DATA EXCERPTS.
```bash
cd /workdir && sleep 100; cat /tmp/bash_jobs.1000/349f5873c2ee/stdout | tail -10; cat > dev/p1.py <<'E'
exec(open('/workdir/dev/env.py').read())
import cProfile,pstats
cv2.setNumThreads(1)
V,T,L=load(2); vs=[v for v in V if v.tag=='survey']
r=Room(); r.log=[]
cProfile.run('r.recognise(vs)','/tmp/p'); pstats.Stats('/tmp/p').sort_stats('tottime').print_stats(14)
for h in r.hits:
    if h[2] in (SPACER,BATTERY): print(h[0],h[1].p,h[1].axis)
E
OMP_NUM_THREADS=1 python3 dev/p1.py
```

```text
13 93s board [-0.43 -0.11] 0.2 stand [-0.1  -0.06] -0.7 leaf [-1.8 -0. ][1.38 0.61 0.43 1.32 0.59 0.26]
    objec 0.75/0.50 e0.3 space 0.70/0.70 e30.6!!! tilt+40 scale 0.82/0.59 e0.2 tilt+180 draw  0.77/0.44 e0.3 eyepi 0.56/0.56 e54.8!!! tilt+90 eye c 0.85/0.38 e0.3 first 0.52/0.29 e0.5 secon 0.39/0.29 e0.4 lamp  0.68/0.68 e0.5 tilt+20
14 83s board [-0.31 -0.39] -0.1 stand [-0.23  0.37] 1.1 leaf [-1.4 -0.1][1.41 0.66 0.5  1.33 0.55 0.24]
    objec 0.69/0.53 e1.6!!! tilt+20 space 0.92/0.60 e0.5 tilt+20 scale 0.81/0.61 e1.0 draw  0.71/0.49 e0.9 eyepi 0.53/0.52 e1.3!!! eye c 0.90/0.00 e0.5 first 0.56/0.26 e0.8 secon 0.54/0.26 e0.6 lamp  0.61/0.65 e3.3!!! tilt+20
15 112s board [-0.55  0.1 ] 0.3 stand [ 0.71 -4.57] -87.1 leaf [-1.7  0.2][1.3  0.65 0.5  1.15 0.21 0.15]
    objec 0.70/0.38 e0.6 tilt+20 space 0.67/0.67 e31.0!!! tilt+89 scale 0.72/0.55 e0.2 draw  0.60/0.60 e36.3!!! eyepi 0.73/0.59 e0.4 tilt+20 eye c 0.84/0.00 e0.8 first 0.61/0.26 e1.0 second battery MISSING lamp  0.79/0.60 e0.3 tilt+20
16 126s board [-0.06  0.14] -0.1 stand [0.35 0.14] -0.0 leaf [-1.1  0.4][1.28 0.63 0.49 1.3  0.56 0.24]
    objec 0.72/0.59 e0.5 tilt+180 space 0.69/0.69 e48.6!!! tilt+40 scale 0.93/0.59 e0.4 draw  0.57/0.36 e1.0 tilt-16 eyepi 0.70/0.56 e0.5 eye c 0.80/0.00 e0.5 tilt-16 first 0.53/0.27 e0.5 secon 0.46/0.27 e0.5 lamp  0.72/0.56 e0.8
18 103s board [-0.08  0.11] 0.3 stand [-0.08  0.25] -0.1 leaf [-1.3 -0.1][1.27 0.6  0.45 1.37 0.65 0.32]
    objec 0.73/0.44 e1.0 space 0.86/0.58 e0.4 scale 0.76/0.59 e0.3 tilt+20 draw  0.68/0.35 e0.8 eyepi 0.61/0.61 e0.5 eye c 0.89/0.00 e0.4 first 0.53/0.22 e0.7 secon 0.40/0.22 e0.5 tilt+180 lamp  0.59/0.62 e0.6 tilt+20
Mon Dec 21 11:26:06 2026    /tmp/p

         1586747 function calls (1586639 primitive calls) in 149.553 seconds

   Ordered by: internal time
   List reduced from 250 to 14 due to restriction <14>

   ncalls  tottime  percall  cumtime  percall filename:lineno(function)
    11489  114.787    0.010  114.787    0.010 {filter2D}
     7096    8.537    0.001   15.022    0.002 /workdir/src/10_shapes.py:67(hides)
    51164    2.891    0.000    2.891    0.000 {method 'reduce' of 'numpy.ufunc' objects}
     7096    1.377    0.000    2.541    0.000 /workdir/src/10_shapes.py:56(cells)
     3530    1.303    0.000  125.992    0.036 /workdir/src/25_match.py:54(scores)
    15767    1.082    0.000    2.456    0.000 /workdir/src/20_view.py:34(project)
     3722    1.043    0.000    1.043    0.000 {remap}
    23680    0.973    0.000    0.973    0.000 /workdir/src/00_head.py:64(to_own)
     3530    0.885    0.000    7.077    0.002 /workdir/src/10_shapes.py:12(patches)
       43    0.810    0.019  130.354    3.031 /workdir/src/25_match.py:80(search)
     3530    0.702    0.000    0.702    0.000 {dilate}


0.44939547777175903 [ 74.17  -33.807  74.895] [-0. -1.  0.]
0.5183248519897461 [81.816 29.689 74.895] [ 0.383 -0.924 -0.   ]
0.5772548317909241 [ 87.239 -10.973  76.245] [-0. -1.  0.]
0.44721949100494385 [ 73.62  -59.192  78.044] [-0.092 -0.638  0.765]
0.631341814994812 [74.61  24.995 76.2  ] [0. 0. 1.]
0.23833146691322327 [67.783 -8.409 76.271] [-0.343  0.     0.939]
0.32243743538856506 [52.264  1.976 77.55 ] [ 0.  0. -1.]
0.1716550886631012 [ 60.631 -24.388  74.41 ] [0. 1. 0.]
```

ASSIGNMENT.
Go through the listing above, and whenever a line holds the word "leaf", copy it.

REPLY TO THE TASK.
13 93s board [-0.43 -0.11] 0.2 stand [-0.1  -0.06] -0.7 leaf [-1.8 -0. ][1.38 0.61 0.43 1.32 0.59 0.26]
14 83s board [-0.31 -0.39] -0.1 stand [-0.23  0.37] 1.1 leaf [-1.4 -0.1][1.41 0.66 0.5  1.33 0.55 0.24]
15 112s board [-0.55  0.1 ] 0.3 stand [ 0.71 -4.57] -87.1 leaf [-1.7  0.2][1.3  0.65 0.5  1.15 0.21 0.15]
16 126s board [-0.06  0.14] -0.1 stand [0.35 0.14] -0.0 leaf [-1.1  0.4][1.28 0.63 0.49 1.3  0.56 0.24]
18 103s board [-0.08  0.11] 0.3 stand [-0.08  0.25] -0.1 leaf [-1.3 -0.1][1.27 0.6  0.45 1.37 0.65 0.32]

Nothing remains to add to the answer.